Name one thing that bugs you most about your partner.
[Meimei] His stubborness.
[Kenneth] Critical and straight to the point. It does hurt, ouch!
(Kenneth & Meimei on date night and keeping the romance alive!)
Could you share a memorable or heartwarming moment that you both had together?
[Meimei] For me, it was the happiness we experienced together during the period of our wedding. We had three weddings -- one for very close friends, one for my in-laws, and one for my parents in Myanmar. Our “honeymoon” trip thereafter was around Myanmar with a 42-person entourage. In fact, it was a week-long celebration in Myanmar with the Burmese Monastary wedding for my work family, as well as lunch and dinner banquets a few days prior to the Myanmar wedding, culminating with friends and relatives who came from all over the world to celebrate our reunion. Prof Kong Yuet Peng was there for all the weddings since we met in her class and she is also my mentor. She was so happy for us. (Even though she didn't think he was the one for me at that time. Hahaha…. Prof is not always right, after all!)

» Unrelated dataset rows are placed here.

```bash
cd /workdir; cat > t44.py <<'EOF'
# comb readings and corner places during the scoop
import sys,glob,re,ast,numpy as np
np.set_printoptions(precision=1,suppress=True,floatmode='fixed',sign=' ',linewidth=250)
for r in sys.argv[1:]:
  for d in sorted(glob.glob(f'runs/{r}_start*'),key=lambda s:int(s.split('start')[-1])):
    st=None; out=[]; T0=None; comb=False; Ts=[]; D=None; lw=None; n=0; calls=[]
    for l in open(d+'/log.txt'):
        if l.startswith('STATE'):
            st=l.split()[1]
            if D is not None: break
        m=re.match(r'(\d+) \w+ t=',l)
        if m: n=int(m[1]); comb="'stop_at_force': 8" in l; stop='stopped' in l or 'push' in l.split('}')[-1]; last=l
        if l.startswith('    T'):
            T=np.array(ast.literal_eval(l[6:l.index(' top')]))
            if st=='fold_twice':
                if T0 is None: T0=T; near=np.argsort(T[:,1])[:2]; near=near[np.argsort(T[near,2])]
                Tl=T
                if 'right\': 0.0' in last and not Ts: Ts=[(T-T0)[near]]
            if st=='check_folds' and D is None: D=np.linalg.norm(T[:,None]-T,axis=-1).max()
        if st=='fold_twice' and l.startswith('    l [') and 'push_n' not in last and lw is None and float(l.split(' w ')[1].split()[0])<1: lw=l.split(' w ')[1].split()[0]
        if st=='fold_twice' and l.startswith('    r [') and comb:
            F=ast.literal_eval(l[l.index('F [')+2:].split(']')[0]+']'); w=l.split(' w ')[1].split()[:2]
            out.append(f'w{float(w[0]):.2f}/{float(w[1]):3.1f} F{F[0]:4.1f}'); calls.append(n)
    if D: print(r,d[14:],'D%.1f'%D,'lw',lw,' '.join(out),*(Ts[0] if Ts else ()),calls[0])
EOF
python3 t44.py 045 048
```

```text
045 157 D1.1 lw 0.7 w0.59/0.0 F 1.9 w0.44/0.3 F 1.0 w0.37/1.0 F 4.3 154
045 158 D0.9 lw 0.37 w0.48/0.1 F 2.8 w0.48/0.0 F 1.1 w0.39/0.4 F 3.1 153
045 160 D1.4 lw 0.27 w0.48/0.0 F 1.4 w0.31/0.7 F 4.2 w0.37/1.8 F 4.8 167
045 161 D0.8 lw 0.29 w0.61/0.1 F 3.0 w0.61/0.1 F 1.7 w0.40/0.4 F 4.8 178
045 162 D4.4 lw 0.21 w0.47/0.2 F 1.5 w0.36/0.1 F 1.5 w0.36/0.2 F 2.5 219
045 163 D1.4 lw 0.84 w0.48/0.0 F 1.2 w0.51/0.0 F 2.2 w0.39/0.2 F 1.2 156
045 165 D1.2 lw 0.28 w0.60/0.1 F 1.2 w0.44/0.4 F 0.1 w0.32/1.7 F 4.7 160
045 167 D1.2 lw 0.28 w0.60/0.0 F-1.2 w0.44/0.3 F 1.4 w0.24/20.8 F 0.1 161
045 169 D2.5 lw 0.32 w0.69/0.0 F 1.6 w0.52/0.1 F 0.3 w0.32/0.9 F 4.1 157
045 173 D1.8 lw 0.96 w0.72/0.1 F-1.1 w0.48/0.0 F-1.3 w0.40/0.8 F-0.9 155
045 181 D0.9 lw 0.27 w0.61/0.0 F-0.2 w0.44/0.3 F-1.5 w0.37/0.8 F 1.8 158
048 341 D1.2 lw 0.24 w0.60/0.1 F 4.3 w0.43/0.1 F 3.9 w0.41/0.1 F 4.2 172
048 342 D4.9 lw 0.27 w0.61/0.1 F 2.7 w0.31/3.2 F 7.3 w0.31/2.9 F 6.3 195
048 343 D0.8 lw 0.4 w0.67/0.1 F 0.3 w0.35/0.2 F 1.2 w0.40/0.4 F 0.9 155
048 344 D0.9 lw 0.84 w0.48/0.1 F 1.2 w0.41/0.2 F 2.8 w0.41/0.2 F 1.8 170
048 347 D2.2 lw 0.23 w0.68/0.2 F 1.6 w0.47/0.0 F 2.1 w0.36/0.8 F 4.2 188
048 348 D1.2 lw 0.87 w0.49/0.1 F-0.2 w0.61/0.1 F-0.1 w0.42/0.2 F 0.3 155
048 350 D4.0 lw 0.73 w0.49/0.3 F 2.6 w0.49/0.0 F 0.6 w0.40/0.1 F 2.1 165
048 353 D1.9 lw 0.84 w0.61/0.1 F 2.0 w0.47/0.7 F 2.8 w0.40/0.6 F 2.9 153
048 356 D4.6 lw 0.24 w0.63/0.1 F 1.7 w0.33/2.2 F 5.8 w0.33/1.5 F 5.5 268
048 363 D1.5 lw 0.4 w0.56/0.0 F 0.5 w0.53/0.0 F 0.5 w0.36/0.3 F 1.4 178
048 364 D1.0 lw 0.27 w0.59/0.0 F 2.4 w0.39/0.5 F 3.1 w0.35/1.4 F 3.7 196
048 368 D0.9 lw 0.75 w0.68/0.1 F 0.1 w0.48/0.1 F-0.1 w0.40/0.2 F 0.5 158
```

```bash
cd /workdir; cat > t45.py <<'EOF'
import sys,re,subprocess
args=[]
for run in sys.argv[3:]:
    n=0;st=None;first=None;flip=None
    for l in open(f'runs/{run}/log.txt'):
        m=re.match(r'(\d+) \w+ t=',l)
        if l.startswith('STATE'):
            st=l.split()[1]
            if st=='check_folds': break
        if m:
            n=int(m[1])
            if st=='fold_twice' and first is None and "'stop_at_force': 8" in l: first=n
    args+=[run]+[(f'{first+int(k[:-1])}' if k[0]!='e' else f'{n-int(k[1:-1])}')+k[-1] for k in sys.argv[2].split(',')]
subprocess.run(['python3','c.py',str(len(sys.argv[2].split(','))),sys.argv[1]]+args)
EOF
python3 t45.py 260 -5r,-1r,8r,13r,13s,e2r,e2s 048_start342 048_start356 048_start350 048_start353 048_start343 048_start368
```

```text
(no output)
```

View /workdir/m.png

(Kenneth & Meimei's wedding in Singapore on 20 November 2011, or 20-11-2011)
[Kenneth] My first meeting with my mother-in-law (MIL) was at a bar called Oosh in Dempsey (it has since closed down). I was outside running errands when my MIL decided to go for drinks. I was in FBT shorts, tee shirt and sandals. It was a Sunday night and it turned out to be an interview, get-to-know each-other-better kind of session. Come to think of it, I should have dressed better. Since then, I always ensure I am appropriately dressed, or to be a littled over-dressed, when I'm with my MIL.

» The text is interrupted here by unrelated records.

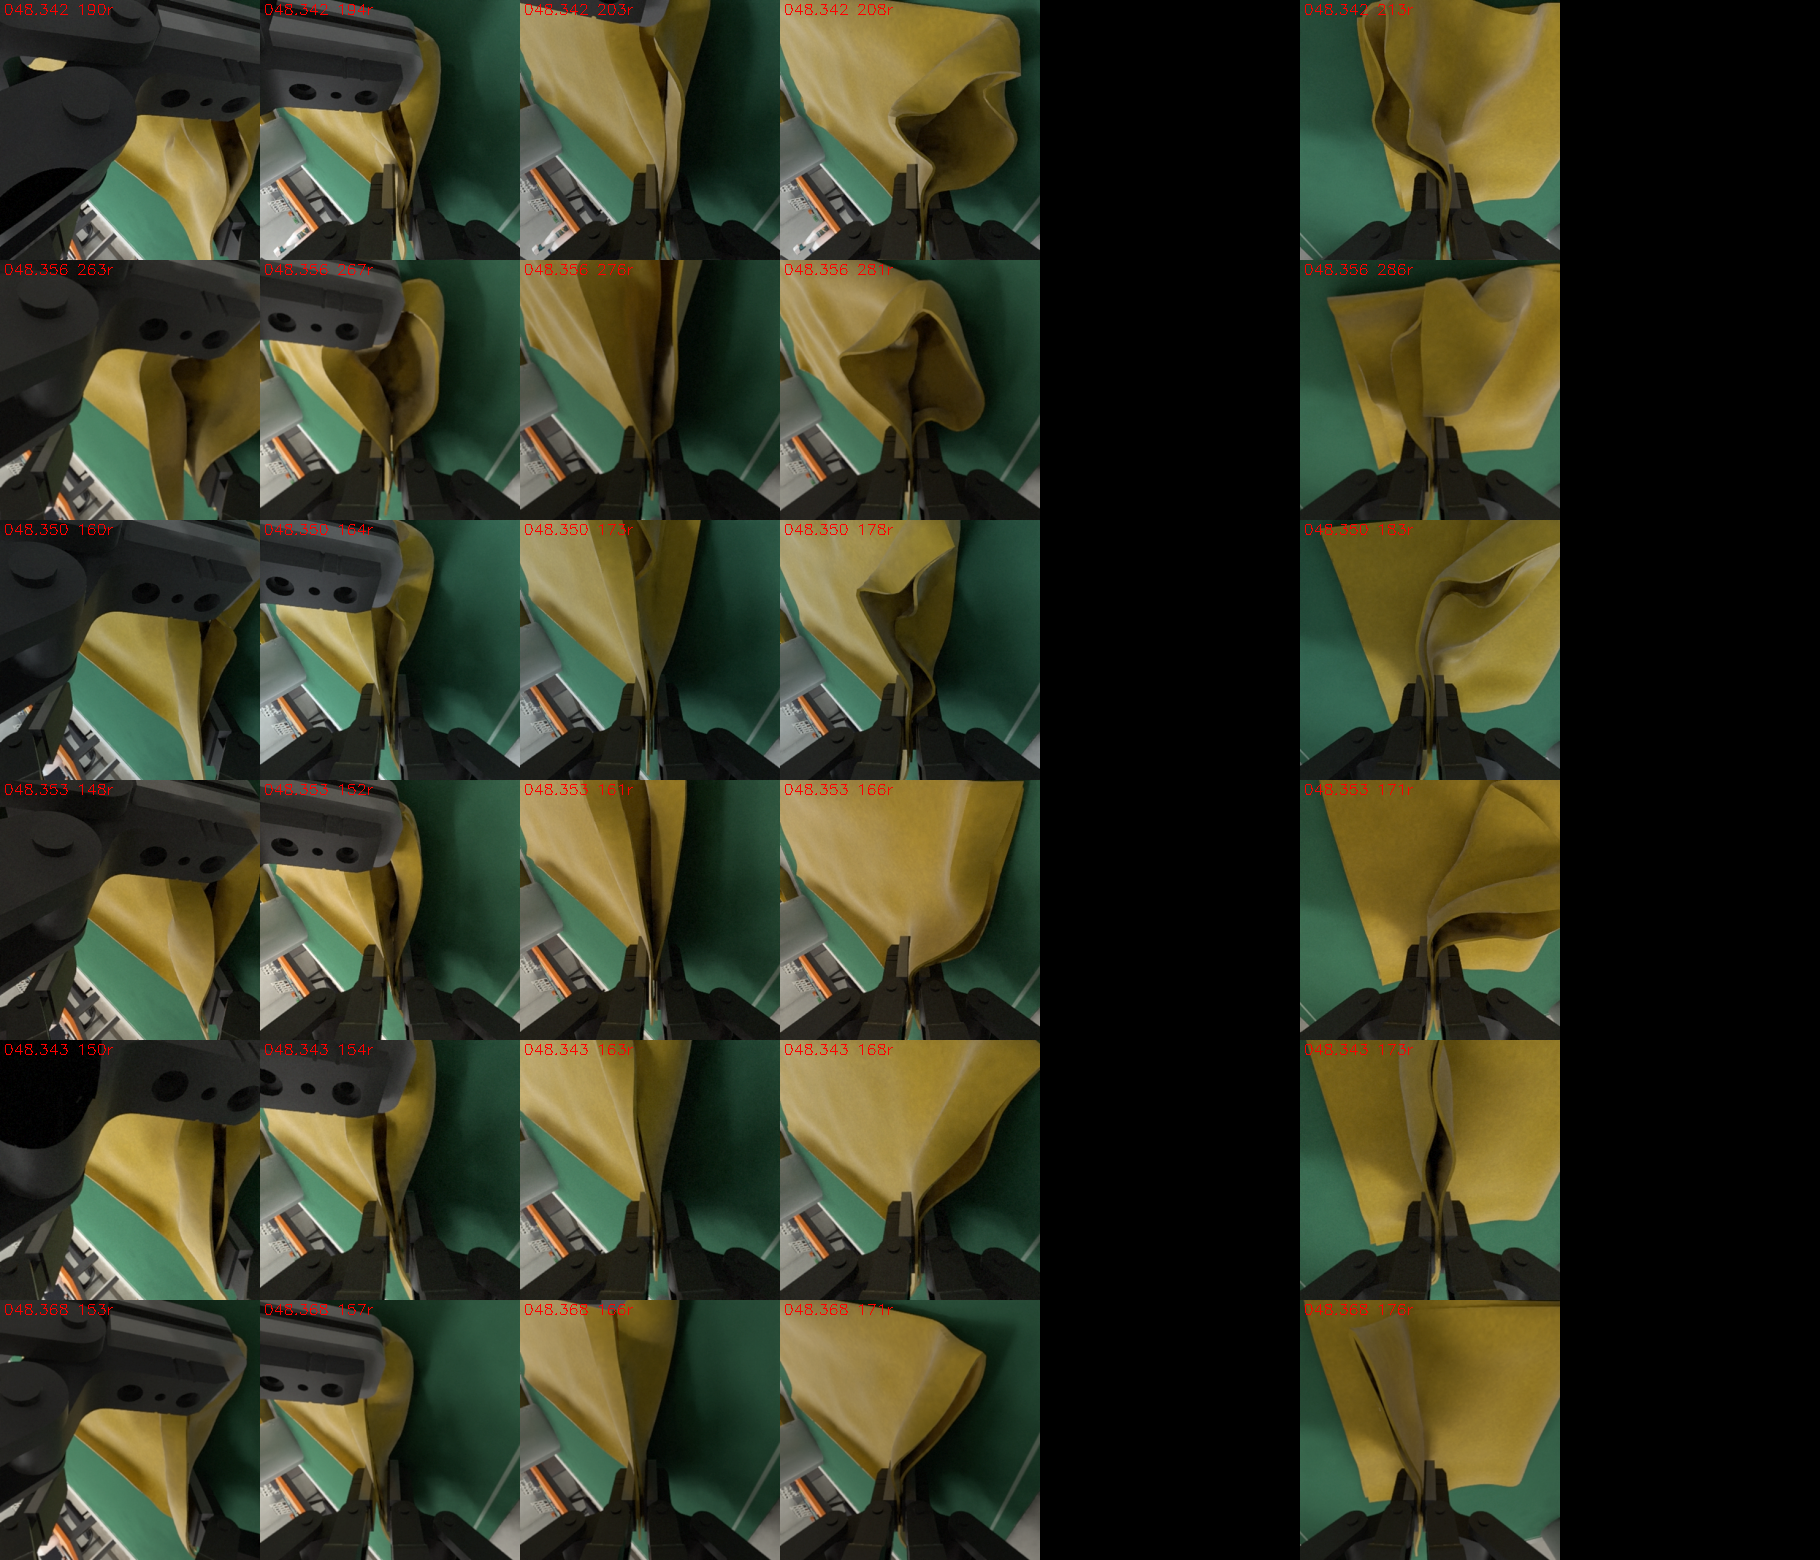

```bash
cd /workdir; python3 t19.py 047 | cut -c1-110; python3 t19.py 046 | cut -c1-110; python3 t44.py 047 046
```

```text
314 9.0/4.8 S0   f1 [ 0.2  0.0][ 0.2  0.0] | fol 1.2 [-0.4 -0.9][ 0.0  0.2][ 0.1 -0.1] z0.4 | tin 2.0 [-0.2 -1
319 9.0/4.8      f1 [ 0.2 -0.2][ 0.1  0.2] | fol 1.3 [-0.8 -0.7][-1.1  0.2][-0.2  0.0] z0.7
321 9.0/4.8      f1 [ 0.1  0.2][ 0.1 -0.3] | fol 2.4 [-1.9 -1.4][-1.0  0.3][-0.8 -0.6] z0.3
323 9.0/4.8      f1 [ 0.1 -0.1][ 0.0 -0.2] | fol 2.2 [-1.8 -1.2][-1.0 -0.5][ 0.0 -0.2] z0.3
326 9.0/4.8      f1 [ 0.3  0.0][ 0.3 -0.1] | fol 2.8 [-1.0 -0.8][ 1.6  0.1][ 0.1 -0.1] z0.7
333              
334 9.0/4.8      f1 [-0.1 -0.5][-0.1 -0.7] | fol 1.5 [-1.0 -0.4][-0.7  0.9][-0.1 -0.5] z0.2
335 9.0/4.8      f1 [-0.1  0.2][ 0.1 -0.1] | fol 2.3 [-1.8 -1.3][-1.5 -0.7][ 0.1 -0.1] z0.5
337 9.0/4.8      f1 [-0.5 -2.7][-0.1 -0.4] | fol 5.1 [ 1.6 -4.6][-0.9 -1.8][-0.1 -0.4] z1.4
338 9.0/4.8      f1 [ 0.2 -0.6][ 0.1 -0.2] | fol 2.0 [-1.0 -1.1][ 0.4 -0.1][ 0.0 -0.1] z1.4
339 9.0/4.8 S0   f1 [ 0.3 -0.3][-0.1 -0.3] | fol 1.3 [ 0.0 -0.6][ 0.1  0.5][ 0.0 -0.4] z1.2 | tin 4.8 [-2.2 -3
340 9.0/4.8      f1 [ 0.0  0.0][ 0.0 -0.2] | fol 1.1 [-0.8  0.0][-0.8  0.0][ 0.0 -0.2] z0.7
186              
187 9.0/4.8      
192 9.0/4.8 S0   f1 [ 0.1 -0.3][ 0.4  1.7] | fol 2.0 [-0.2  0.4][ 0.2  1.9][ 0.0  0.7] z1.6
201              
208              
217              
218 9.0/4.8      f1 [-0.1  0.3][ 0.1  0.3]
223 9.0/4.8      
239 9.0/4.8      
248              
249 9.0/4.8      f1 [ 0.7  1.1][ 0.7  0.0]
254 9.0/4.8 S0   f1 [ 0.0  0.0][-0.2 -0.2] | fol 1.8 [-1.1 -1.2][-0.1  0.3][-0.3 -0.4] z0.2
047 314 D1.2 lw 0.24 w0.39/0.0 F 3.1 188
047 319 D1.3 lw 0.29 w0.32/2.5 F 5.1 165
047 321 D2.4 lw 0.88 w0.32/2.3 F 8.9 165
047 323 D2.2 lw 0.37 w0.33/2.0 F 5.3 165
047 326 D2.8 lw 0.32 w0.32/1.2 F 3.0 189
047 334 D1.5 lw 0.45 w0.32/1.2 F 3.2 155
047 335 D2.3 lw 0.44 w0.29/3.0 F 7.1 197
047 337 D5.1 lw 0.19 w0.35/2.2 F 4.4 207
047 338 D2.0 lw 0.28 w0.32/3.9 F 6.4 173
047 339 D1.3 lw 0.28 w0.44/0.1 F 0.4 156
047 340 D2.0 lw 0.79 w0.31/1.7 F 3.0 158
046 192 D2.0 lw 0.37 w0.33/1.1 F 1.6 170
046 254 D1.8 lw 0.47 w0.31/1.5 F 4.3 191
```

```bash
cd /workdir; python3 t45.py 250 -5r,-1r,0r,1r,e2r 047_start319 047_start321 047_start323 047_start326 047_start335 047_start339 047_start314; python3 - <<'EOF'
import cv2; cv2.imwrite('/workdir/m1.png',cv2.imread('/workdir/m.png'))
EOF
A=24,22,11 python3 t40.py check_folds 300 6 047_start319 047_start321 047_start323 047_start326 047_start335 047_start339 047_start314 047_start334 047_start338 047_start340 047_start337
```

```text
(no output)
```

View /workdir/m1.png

You have been married for eight years since 2011; in the interim, Kenneth moved to Yangon in 2015 for Meimei, and you both have two beautiful kids together. Do you have any advice for married couples? What is/are the secret ingredient(s)?

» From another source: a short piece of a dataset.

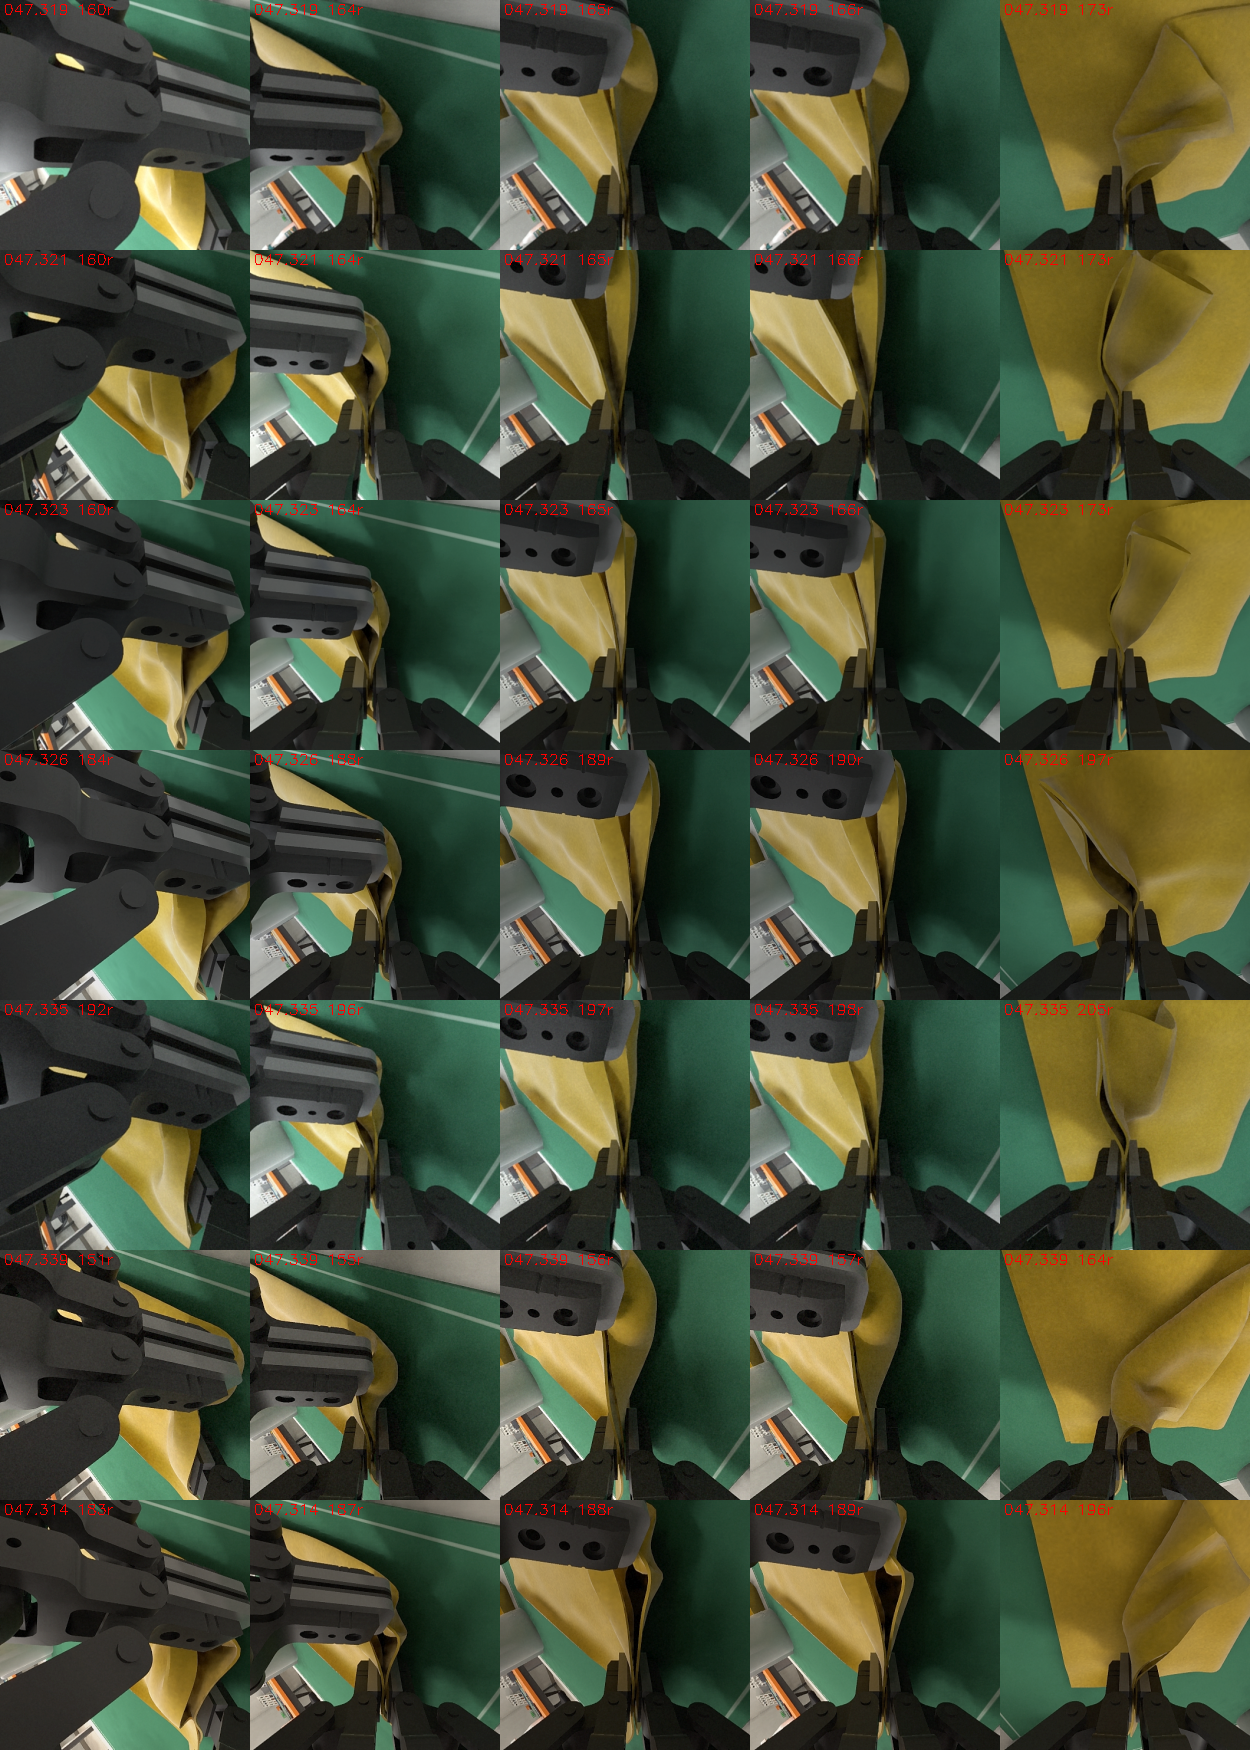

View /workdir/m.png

[Meimei] We argue very often but it makes us closer and we understand each other better after each time. Those disagreements allow us a chance to discuss our different perspectives and rationales. Afterwhich, we work towards aligning our goals and values that bind us strongly. In marriage, open communication is very important in order to establish trust. It is not about the argument/disagreement, it is how we resolve those conflicts that make our marriage stronger and closer.
[Kenneth] After eight years of marriage, it’s the quality of time spent that brings us closer together. With each kid, we enjoy doing simple things like chatting and eating. In fact, most of our quality time is spent around the dining table as a family.